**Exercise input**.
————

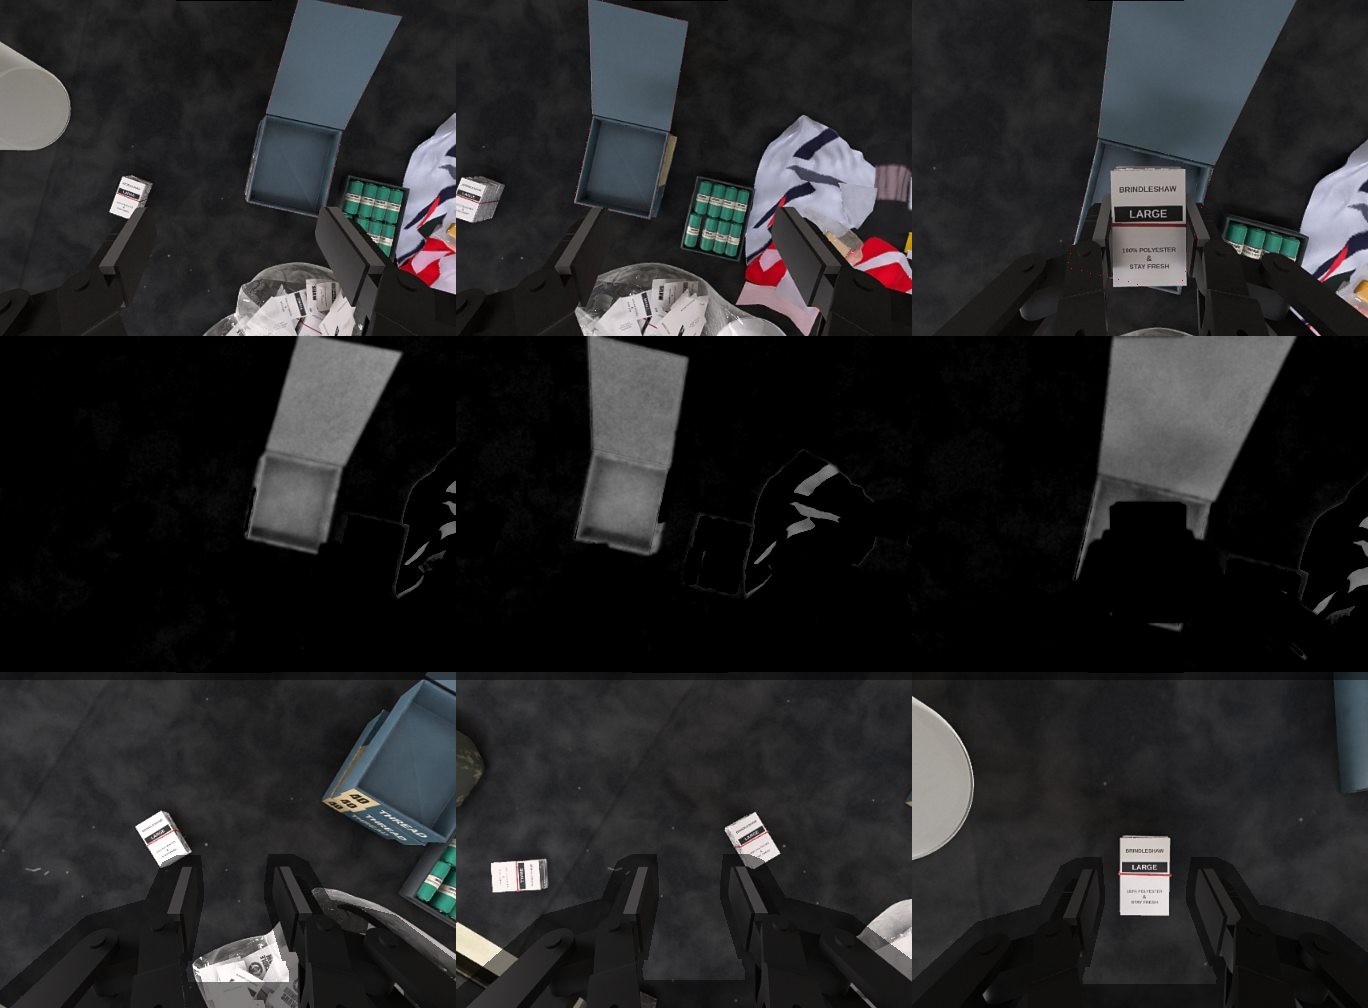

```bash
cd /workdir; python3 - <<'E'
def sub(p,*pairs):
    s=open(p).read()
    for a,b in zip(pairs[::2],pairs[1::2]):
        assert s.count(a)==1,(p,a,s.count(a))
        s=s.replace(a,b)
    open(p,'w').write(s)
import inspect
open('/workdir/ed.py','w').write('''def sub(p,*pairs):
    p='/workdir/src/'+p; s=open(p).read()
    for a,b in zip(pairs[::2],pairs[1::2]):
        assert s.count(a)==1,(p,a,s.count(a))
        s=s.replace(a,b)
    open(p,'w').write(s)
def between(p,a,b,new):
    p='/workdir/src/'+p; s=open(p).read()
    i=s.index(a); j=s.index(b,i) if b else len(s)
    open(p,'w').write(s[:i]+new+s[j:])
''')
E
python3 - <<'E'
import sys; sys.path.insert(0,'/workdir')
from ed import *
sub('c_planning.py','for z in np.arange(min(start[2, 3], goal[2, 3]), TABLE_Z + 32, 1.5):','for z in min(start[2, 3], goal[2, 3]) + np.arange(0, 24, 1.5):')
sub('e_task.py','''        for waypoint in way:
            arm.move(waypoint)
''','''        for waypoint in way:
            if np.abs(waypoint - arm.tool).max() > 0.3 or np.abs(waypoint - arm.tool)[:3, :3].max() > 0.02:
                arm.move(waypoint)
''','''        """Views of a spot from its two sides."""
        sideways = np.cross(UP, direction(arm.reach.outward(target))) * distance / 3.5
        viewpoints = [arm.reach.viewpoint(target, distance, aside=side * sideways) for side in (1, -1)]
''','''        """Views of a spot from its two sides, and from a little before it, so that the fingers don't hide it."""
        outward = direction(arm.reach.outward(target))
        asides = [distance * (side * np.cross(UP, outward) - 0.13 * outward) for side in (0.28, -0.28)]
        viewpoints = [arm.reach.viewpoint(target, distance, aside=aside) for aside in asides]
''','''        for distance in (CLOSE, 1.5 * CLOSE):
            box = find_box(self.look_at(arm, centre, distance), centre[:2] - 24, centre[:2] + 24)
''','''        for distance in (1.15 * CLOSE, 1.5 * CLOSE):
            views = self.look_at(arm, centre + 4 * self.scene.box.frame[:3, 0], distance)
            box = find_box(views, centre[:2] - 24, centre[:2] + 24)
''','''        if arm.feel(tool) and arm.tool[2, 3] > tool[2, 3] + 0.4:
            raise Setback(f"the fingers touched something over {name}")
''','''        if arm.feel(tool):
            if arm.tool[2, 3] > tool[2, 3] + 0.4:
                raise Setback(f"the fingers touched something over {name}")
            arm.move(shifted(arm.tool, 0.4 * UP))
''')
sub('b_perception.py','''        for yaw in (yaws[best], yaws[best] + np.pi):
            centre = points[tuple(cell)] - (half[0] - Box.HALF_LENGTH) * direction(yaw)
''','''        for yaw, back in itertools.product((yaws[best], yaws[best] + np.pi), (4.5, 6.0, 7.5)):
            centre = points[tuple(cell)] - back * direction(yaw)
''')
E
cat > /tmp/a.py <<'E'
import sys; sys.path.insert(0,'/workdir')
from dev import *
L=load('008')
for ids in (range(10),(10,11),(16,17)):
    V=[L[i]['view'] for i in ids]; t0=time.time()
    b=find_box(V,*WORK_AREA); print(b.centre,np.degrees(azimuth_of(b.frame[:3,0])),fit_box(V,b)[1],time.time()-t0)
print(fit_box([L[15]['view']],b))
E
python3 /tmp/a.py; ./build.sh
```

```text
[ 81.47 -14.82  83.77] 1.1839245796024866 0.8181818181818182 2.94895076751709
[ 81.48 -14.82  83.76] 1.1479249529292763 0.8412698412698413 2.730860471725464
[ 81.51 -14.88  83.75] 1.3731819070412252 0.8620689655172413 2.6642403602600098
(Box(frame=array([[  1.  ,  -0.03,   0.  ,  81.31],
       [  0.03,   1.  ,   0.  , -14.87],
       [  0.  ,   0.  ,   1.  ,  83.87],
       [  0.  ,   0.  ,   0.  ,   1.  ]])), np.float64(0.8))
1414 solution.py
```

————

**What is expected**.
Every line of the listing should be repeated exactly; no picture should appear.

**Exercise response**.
```bash
cd /workdir; python3 - <<'E'
def sub(p,*pairs):
    s=open(p).read()
    for a,b in zip(pairs[::2],pairs[1::2]):
        assert s.count(a)==1,(p,a,s.count(a))
        s=s.replace(a,b)
    open(p,'w').write(s)
import inspect
open('/workdir/ed.py','w').write('''def sub(p,*pairs):
    p='/workdir/src/'+p; s=open(p).read()
    for a,b in zip(pairs[::2],pairs[1::2]):
        assert s.count(a)==1,(p,a,s.count(a))
        s=s.replace(a,b)
    open(p,'w').write(s)
def between(p,a,b,new):
    p='/workdir/src/'+p; s=open(p).read()
    i=s.index(a); j=s.index(b,i) if b else len(s)
    open(p,'w').write(s[:i]+new+s[j:])
''')
E
python3 - <<'E'
import sys; sys.path.insert(0,'/workdir')
from ed import *
sub('c_planning.py','for z in np.arange(min(start[2, 3], goal[2, 3]), TABLE_Z + 32, 1.5):','for z in min(start[2, 3], goal[2, 3]) + np.arange(0, 24, 1.5):')
sub('e_task.py','''        for waypoint in way:
            arm.move(waypoint)
''','''        for waypoint in way:
            if np.abs(waypoint - arm.tool).max() > 0.3 or np.abs(waypoint - arm.tool)[:3, :3].max() > 0.02:
                arm.move(waypoint)
''','''        """Views of a spot from its two sides."""
        sideways = np.cross(UP, direction(arm.reach.outward(target))) * distance / 3.5
        viewpoints = [arm.reach.viewpoint(target, distance, aside=side * sideways) for side in (1, -1)]
''','''        """Views of a spot from its two sides, and from a little before it, so that the fingers don't hide it."""
        outward = direction(arm.reach.outward(target))
        asides = [distance * (side * np.cross(UP, outward) - 0.13 * outward) for side in (0.28, -0.28)]
        viewpoints = [arm.reach.viewpoint(target, distance, aside=aside) for aside in asides]
''','''        for distance in (CLOSE, 1.5 * CLOSE):
            box = find_box(self.look_at(arm, centre, distance), centre[:2] - 24, centre[:2] + 24)
''','''        for distance in (1.15 * CLOSE, 1.5 * CLOSE):
            views = self.look_at(arm, centre + 4 * self.scene.box.frame[:3, 0], distance)
            box = find_box(views, centre[:2] - 24, centre[:2] + 24)
''','''        if arm.feel(tool) and arm.tool[2, 3] > tool[2, 3] + 0.4:
            raise Setback(f"the fingers touched something over {name}")
''','''        if arm.feel(tool):
            if arm.tool[2, 3] > tool[2, 3] + 0.4:
                raise Setback(f"the fingers touched something over {name}")
            arm.move(shifted(arm.tool, 0.4 * UP))
''')
sub('b_perception.py','''        for yaw in (yaws[best], yaws[best] + np.pi):
            centre = points[tuple(cell)] - (half[0] - Box.HALF_LENGTH) * direction(yaw)
''','''        for yaw, back in itertools.product((yaws[best], yaws[best] + np.pi), (4.5, 6.0, 7.5)):
            centre = points[tuple(cell)] - back * direction(yaw)
''')
E
cat > /tmp/a.py <<'E'
import sys; sys.path.insert(0,'/workdir')
from dev import *
L=load('008')
for ids in (range(10),(10,11),(16,17)):
    V=[L[i]['view'] for i in ids]; t0=time.time()
    b=find_box(V,*WORK_AREA); print(b.centre,np.degrees(azimuth_of(b.frame[:3,0])),fit_box(V,b)[1],time.time()-t0)
print(fit_box([L[15]['view']],b))
E
python3 /tmp/a.py; ./build.sh
```

```text
[ 81.47 -14.82  83.77] 1.1839245796024866 0.8181818181818182 2.94895076751709
[ 81.48 -14.82  83.76] 1.1479249529292763 0.8412698412698413 2.730860471725464
[ 81.51 -14.88  83.75] 1.3731819070412252 0.8620689655172413 2.6642403602600098
(Box(frame=array([[  1.  ,  -0.03,   0.  ,  81.31],
       [  0.03,   1.  ,   0.  , -14.87],
       [  0.  ,   0.  ,   1.  ,  83.87],
       [  0.  ,   0.  ,   0.  ,   1.  ]])), np.float64(0.8))
1414 solution.py
```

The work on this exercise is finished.